The Sunday NFL Divisional Round games were a showcase for the league’s young guns and graybeards, and while both windows put up big ratings numbers for the networks, it was the senior headliners who drew the biggest crowds.
According to Nielsen live-plus-same-day data, Fox’s presentation of the Tampa Bay-New Orleans showdown averaged 35.5 million viewers and an 18.1 household rating, making it the most-watched TV broadcast since last February’s Super Bowl. In leading the Bucs to a 30-20 win over Drew Brees and the Saints, the 43-year-old Tom Brady not only secured his new squad’s first trip to the NFC Championship game since 2003, but he helped stem the ratings attrition that has dogged the NFL throughout the season.
Linear TV deliveries for the Bucs-Saints broadcast were down 5% versus the year-ago Seahawks-Packers game in 2020, which averaged 37.2 million viewers on Fox. That’s a far gentler rate of change than the 22% declines sustained during Wild Card weekend, and a bit of an improvement from the NFL’s 7% regular-season drop.
When Fox’s streaming and Spanish-language simulcast deliveries are tossed in with the flagship broadcast, the Brady-Brees scrap averaged 36.4 million viewers. This now stands as the smallest turnout for the late Sunday Divisional Round window since the Saints and Vikings averaged 35.6 million viewers on Fox back in 2018.
If the evening NFC game could easily have been branded the Centrum Silver Bowl, given the age of the two quarterbacks—at 42, Brees is the league’s second-oldest player behind Brady—the early AFC contest was the Flintstones Chewable version. The battle between Patrick Mahomes’s Kansas City Chiefs and an upstart Cleveland Browns team led by Baker Mayfield averaged 34.3 million viewers and an 18.3 rating on CBS, down 3% compared to the year-ago Texans-Chiefs broadcast (35.3 million), but up 17% versus the analogous Chargers-Patriots window in 2019 (29.2 million).

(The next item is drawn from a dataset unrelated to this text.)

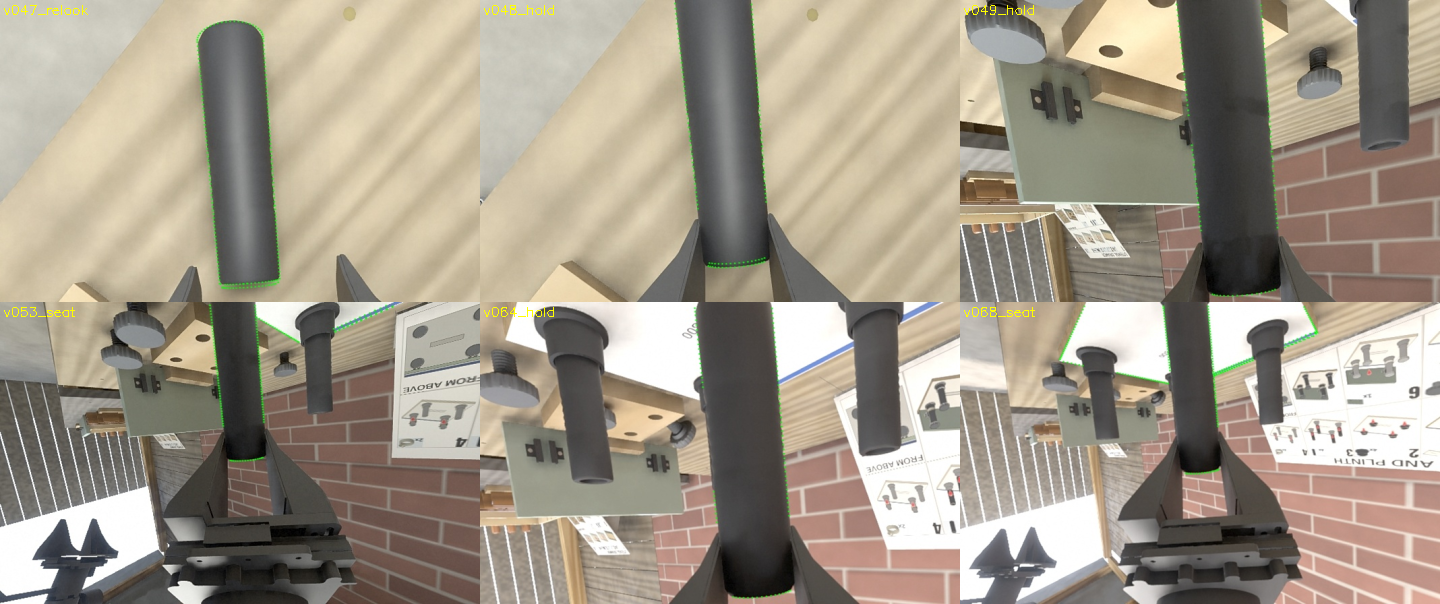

Both Mahomes and Mayfield are 25 years old. Despite thriving in the less-wrinkly end of the 18-49 demo, the younger QBs weren’t able to draw more members of the advertiser-coveted cohort than did their Canton-bound elders. Per Nielsen, Fox’s Bucs-Saints broadcast averaged 12.8 million members of the dollar demo, good for a 9.9 rating, while CBS’s Browns-Chiefs production drew 11.4 million adults 18-49, or an 8.8 rating. By way of comparison, the broadcast entertainment series are currently averaging around 840,000 viewers in the all-important sales demo.
All told, the Sunday NFL games were down 4% from their 2020 counterparts, a reassuring result in light of the overall declines the Big Four nets are experiencing in the current broadcast season. Since the current campaign kicked off on Sept. 21, broadcast deliveries are down 19%, which represents a net year-over-year loss of 4.1 million viewers per night.
Saturday’s doubleheader averaged 26.4 million viewers, down 10% from the year-ago 29.3 million. Fox’s coverage of the Packers’ 32-18 win over the Rams averaged 26.5 million viewers—27.2 million, with streaming and Fox Deportes impressions—while NBC’s primetime Ravens-Bills game averaged 26.2 million viewers and a 13.7 rating.
All told, the TV audience for this year’s Divisional Round averaged out to 30.6 million viewers, down 7% from last season’s 32.8 million. The weekend numbers are most comparable to the 30.2 million viewers who took in the 2018 Divisional Round broadcasts; as it happens, that same year saw the NFL sustain an 8% ratings decline during the regular season.